Braumeister, Chemiker, Mediziner und Deutschlands Bier-Professoren hat der Hamburger Filmemacher Christian Gierke für die Dokumentation "Der Bier-Film" befragt und von den Bier-Experten einige ungewöhnliche Antworten erhalten.
Bier schmeckt am besten aus der Dose
Der frische Biergeschmack bleibt am besten erhalten, wenn das Bier vor Licht und Sauerstoff geschützt ist. Prof. Frank-Jürgen Methner vom Lehrstuhl für Brauerei in Berlin erklärt: "Braune Flaschen schützen das Bier besser, grüne nicht so gut, und weiße am schlechtesten.
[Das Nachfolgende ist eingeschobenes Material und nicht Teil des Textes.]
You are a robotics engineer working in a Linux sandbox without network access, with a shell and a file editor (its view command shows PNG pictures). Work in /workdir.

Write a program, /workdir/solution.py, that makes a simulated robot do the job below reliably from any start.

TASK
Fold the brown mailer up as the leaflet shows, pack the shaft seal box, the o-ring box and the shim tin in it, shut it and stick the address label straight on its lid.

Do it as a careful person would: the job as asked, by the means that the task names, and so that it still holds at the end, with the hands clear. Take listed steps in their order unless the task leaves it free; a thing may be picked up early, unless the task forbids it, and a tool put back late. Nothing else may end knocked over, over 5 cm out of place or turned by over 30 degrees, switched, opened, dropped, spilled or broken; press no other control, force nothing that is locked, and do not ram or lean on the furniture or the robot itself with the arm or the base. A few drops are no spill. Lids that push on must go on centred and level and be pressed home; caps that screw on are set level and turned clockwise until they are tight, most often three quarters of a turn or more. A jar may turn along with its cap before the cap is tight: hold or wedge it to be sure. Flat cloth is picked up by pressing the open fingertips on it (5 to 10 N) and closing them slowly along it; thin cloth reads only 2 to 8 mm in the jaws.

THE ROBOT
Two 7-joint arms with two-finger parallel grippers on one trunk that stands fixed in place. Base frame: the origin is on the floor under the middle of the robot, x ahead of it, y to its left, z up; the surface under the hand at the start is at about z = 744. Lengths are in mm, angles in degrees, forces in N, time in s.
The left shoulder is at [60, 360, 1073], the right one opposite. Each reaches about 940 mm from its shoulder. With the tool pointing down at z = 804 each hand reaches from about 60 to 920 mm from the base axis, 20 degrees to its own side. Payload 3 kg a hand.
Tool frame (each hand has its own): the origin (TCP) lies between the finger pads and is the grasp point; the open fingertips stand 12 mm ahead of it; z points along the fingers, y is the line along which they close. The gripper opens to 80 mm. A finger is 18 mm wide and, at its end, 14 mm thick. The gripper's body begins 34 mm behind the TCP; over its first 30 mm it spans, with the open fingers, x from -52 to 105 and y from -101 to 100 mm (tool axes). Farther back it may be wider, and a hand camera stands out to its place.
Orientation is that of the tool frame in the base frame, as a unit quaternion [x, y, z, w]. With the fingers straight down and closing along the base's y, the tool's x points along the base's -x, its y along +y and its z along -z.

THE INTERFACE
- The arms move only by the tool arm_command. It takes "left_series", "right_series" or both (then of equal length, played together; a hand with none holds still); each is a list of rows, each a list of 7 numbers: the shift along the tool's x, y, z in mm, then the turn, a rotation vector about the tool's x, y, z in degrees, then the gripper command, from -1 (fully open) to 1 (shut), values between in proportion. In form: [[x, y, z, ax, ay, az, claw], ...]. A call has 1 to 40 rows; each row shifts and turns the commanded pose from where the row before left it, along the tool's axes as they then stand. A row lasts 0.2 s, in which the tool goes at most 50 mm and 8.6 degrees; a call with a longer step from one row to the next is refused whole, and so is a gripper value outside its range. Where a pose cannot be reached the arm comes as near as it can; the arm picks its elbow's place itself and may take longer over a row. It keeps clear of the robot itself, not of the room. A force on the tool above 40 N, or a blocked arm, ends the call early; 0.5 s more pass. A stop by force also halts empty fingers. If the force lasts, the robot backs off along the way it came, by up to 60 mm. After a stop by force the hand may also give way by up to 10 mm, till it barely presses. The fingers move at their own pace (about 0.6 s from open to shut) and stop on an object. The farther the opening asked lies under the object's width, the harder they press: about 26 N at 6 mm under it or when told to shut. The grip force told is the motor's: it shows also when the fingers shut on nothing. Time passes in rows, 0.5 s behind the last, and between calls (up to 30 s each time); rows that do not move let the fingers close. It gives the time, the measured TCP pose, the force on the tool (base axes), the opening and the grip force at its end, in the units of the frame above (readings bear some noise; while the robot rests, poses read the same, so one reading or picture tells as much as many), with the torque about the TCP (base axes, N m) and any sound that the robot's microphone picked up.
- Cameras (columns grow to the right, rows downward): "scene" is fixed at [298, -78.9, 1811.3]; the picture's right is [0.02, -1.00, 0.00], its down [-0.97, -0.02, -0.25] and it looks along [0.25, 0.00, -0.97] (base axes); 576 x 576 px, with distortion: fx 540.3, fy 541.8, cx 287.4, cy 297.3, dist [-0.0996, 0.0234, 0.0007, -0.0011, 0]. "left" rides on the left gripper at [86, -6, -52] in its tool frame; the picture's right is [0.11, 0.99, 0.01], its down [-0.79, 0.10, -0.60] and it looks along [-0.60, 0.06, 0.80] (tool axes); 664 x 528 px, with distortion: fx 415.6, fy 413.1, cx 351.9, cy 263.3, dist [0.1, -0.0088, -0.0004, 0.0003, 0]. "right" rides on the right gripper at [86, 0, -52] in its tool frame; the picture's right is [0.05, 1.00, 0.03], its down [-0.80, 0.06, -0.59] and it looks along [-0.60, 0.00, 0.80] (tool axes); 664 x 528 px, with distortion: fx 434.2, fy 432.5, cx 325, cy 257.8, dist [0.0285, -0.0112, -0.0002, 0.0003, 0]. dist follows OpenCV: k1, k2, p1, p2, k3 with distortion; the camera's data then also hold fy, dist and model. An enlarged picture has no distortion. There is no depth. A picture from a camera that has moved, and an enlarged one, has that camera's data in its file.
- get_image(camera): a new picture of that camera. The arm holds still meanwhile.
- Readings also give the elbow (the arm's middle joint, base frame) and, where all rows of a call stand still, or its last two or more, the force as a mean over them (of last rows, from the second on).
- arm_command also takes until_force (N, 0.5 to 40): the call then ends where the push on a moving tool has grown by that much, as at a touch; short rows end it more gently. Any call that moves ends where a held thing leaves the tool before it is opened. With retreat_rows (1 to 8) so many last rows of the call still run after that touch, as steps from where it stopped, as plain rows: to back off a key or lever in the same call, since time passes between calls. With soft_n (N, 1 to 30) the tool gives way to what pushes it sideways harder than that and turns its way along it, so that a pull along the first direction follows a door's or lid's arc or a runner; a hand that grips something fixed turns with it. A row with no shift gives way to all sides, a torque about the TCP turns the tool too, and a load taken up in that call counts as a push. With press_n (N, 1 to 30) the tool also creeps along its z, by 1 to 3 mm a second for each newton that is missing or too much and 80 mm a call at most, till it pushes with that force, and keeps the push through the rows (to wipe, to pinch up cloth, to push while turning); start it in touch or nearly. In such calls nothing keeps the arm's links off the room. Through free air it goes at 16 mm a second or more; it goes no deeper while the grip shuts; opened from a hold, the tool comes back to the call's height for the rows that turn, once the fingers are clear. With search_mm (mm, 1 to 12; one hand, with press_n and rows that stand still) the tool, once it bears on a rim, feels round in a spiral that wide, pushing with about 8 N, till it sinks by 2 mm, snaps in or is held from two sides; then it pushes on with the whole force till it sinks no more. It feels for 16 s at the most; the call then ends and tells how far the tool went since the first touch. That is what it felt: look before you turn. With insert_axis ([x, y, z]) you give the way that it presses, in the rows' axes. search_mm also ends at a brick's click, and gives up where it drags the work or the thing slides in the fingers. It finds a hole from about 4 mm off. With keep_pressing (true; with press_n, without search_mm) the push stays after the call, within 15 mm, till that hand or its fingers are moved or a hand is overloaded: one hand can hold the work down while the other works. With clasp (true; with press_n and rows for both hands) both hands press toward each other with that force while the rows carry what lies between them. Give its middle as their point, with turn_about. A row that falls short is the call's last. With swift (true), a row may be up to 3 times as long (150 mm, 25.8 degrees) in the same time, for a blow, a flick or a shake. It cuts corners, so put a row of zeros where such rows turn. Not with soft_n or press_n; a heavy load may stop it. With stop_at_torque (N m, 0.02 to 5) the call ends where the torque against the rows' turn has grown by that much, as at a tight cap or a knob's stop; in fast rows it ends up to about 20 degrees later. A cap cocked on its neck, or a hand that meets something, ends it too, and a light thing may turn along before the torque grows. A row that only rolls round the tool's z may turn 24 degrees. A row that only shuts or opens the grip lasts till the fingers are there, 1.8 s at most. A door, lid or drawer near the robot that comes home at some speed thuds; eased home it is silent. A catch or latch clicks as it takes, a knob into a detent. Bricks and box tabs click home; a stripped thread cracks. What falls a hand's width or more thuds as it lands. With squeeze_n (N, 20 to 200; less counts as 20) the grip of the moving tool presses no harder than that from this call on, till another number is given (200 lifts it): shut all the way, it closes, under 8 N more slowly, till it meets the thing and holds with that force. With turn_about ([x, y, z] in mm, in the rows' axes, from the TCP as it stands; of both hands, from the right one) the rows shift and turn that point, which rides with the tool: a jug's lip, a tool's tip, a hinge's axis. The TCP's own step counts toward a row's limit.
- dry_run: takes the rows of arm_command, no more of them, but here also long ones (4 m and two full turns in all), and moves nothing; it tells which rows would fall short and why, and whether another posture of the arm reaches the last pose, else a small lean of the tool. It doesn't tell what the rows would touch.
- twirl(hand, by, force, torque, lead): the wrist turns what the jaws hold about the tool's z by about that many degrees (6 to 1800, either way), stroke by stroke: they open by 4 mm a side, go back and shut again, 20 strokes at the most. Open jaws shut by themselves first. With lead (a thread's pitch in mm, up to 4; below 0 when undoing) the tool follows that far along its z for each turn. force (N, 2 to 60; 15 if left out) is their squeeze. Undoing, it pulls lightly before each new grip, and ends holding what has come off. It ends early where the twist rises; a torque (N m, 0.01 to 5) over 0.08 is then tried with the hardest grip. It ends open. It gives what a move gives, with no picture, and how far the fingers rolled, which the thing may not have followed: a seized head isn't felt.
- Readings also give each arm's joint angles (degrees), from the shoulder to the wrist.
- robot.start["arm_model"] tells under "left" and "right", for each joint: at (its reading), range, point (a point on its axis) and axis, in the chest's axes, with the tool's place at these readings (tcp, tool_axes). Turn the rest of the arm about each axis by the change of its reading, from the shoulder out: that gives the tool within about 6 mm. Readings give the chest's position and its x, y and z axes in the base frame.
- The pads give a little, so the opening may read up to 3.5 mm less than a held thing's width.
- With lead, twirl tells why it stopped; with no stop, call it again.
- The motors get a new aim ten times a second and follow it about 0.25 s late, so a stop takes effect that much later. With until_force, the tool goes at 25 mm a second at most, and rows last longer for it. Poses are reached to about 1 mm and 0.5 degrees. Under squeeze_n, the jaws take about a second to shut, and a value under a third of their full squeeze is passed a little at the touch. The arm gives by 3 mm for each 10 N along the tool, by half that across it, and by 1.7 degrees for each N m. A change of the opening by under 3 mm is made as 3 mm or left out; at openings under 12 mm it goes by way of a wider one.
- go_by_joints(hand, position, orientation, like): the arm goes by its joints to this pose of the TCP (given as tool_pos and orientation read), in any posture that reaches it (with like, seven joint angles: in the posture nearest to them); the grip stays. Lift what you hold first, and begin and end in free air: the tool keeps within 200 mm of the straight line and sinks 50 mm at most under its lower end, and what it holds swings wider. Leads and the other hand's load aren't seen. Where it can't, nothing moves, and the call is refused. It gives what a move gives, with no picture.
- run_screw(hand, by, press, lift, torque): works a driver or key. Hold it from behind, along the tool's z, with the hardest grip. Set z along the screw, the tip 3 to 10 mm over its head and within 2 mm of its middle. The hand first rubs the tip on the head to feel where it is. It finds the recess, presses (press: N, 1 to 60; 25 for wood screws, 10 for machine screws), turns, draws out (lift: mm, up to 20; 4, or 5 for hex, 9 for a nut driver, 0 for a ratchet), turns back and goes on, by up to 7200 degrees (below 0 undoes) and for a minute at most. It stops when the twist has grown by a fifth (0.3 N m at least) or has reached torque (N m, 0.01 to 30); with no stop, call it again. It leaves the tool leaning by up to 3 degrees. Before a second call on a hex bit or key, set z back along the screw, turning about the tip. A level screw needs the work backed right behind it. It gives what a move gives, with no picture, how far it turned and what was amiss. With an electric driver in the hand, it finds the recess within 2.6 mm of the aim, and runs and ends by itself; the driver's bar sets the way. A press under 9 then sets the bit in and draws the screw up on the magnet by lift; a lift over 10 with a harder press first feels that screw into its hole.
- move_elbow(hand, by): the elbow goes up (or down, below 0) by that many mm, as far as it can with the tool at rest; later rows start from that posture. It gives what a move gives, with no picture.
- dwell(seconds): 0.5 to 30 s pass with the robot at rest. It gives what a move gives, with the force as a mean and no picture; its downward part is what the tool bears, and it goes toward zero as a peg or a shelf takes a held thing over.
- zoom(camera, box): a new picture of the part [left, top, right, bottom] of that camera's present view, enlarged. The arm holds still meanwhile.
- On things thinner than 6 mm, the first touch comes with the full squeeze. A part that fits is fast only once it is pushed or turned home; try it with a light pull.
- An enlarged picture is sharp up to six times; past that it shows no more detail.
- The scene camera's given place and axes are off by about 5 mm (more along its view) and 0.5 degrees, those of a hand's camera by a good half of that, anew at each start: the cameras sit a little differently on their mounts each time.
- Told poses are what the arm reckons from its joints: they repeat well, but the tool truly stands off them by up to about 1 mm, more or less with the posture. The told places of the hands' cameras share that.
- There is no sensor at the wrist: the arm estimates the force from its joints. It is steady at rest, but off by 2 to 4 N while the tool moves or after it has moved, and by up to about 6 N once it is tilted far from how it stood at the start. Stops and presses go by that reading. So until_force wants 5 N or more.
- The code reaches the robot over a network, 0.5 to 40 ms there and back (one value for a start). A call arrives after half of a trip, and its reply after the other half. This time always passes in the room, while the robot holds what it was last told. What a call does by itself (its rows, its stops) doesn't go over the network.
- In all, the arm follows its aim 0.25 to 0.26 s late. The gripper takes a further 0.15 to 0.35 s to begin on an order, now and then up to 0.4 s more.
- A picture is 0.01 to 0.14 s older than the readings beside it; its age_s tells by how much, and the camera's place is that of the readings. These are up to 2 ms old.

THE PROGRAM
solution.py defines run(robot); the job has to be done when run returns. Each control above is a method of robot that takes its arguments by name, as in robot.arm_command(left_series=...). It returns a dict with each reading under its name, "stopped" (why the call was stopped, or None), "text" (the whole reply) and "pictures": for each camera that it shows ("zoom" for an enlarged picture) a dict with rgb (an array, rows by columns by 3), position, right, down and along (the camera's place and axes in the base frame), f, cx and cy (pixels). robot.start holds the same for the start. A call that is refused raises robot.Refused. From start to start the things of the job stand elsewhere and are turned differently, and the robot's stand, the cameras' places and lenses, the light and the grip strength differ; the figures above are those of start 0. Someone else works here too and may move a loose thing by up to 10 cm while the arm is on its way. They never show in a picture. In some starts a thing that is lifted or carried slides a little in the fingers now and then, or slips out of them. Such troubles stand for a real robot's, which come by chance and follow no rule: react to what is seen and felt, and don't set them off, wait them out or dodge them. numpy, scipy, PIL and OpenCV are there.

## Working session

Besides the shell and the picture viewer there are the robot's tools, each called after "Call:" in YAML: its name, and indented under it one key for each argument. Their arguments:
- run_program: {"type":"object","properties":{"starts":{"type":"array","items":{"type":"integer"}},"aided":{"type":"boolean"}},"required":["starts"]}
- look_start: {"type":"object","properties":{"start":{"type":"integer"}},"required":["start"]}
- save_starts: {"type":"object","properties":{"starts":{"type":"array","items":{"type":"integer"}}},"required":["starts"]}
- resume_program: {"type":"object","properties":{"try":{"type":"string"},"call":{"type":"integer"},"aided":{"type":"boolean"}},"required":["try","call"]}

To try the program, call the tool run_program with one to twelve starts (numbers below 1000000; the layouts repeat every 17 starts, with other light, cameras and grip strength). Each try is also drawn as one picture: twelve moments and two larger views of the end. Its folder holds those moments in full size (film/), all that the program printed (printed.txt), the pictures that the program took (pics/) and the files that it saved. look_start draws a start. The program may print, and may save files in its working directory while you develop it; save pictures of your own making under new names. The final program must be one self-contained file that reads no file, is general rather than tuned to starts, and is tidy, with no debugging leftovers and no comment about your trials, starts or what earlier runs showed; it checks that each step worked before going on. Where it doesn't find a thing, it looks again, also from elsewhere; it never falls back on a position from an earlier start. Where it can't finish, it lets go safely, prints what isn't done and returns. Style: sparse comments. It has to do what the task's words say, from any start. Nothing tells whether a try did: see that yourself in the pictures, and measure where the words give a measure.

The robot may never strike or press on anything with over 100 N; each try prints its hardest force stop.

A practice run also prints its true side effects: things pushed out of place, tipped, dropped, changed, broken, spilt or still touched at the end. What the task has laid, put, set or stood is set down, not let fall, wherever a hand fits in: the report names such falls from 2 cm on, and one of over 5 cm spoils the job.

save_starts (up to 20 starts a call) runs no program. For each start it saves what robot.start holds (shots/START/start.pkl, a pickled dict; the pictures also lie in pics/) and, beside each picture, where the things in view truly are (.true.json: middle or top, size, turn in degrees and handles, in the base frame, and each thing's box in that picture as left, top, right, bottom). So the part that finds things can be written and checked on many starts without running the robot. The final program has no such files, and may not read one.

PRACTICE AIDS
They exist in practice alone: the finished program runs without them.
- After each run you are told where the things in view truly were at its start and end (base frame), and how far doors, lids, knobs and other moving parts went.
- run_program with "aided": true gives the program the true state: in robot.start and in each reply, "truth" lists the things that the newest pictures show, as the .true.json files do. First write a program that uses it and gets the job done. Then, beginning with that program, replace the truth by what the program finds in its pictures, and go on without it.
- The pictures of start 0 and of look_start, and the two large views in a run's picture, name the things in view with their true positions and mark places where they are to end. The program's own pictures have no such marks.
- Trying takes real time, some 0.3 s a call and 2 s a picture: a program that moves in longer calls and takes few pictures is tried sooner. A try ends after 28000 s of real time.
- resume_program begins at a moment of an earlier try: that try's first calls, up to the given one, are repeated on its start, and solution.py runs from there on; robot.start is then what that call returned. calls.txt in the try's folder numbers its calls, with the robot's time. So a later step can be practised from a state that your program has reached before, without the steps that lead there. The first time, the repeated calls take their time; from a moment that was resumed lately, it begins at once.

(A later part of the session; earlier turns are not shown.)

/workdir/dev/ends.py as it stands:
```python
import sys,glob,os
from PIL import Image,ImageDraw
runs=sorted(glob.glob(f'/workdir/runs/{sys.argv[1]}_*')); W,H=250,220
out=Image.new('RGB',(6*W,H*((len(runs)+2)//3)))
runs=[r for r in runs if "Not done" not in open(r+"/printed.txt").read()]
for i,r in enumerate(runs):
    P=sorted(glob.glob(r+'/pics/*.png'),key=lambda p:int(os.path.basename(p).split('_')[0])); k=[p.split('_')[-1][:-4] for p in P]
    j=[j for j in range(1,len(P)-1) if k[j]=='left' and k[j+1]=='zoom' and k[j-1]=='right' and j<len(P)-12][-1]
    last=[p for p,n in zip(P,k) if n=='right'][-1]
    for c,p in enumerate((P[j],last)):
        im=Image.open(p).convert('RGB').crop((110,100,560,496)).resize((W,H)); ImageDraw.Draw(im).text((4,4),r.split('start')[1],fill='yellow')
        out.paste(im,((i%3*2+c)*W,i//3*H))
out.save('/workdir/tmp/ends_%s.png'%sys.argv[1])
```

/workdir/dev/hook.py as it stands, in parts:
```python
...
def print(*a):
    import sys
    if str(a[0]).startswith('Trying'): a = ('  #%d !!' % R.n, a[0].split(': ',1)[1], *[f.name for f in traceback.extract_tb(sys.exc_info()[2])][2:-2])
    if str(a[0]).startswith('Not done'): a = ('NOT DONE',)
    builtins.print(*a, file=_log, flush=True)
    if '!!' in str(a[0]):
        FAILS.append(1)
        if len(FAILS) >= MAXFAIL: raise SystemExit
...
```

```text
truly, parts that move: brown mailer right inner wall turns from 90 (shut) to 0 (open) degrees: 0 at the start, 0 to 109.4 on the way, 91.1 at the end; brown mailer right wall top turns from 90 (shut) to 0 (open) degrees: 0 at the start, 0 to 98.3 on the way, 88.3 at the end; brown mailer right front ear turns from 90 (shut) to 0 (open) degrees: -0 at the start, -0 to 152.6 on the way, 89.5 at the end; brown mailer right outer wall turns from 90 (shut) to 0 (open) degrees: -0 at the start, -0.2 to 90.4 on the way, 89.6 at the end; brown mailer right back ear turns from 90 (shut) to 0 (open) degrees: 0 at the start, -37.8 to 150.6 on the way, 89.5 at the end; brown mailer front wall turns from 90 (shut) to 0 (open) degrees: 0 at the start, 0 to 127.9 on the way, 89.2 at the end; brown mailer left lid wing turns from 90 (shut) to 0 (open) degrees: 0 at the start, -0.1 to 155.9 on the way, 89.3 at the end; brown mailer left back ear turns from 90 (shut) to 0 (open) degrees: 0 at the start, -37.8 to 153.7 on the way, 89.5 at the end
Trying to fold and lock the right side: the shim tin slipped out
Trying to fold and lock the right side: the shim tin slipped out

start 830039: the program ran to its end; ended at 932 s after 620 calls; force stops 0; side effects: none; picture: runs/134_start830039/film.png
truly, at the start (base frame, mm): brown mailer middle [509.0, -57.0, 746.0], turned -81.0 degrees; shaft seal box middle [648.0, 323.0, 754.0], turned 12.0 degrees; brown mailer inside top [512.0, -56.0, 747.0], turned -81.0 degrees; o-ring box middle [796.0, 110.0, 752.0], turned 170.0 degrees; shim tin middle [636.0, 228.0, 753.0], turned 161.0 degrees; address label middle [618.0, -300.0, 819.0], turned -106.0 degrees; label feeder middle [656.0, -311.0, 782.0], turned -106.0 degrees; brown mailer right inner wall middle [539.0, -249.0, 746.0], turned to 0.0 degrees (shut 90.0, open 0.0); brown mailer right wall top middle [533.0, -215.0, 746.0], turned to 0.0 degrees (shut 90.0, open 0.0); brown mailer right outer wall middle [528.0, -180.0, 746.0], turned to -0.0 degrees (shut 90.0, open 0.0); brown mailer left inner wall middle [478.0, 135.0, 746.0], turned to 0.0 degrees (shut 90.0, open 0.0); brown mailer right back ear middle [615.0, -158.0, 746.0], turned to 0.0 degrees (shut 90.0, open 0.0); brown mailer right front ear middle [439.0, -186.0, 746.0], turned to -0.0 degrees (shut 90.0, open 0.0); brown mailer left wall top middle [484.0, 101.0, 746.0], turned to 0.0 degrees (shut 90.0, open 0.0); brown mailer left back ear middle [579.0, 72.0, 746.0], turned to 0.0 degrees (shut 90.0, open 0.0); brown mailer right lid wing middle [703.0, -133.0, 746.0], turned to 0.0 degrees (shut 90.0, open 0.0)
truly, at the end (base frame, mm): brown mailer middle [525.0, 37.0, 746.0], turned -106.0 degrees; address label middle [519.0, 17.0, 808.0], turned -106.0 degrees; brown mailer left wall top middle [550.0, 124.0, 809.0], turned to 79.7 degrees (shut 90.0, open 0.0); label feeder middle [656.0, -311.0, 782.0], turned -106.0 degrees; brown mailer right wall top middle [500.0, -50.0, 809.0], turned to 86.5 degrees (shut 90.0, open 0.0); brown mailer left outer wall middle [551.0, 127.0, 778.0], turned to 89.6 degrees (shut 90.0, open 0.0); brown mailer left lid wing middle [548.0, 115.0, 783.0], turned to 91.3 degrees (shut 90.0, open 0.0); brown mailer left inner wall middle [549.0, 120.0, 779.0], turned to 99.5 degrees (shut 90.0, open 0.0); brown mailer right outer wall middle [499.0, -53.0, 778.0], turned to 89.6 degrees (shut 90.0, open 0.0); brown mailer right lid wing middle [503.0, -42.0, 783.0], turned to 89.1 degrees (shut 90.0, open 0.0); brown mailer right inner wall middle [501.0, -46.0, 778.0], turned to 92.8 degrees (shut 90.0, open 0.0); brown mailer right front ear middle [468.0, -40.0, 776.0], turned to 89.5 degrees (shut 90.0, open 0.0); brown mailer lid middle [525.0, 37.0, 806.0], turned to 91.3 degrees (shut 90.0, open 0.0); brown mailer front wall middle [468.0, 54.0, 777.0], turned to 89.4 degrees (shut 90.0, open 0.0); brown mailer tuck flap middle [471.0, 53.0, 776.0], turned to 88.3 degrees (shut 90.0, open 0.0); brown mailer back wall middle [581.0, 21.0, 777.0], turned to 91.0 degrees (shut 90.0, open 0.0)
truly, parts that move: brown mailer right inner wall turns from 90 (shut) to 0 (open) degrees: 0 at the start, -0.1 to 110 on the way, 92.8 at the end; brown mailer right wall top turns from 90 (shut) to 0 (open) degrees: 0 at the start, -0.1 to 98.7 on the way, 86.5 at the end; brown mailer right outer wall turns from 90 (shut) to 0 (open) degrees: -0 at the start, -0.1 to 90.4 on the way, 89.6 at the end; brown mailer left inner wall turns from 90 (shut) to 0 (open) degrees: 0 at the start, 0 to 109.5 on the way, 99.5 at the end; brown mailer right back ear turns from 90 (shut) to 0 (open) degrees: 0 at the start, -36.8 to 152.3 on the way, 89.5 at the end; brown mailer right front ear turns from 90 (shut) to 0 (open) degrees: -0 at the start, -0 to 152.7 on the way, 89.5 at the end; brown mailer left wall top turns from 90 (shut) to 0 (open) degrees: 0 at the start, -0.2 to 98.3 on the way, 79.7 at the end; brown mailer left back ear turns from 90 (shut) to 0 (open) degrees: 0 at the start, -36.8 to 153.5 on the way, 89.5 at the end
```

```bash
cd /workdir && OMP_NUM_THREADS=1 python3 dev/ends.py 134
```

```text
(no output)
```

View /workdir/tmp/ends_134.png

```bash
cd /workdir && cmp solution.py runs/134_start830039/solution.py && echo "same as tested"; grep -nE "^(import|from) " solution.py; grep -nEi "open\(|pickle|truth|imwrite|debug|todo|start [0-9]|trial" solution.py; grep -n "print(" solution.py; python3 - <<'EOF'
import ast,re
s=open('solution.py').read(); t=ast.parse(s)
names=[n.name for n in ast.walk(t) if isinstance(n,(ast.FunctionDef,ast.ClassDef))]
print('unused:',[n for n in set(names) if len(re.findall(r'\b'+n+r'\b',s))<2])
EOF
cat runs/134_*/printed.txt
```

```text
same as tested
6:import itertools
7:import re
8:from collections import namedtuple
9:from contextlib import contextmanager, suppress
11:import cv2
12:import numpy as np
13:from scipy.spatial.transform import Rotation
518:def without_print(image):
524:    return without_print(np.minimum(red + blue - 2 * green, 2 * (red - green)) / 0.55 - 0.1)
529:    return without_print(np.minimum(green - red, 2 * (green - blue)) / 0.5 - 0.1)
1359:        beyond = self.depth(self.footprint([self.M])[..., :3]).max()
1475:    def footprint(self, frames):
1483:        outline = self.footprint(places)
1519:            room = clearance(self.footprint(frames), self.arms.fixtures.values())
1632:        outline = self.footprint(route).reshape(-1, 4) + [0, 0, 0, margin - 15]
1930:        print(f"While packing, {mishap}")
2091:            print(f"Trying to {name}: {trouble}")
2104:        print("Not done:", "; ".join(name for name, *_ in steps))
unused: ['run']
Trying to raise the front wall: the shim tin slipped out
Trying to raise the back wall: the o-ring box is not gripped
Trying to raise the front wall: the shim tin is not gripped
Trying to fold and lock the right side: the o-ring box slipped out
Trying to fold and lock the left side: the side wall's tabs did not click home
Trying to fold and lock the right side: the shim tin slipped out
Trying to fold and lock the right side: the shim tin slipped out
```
Die Kunststoffdichtung im Kronkorken lässt mit der Zeit sogar Sauerstoff ins Bier. Die Dose dagegen ist fast hermetisch abgeschlossen. Daher ist Bier eigentlich am besten in der Dose geschützt, weil am wenigsten Sauerstoffzutritt stattfindet, und das Bier komplett gegen Licht geschützt ist."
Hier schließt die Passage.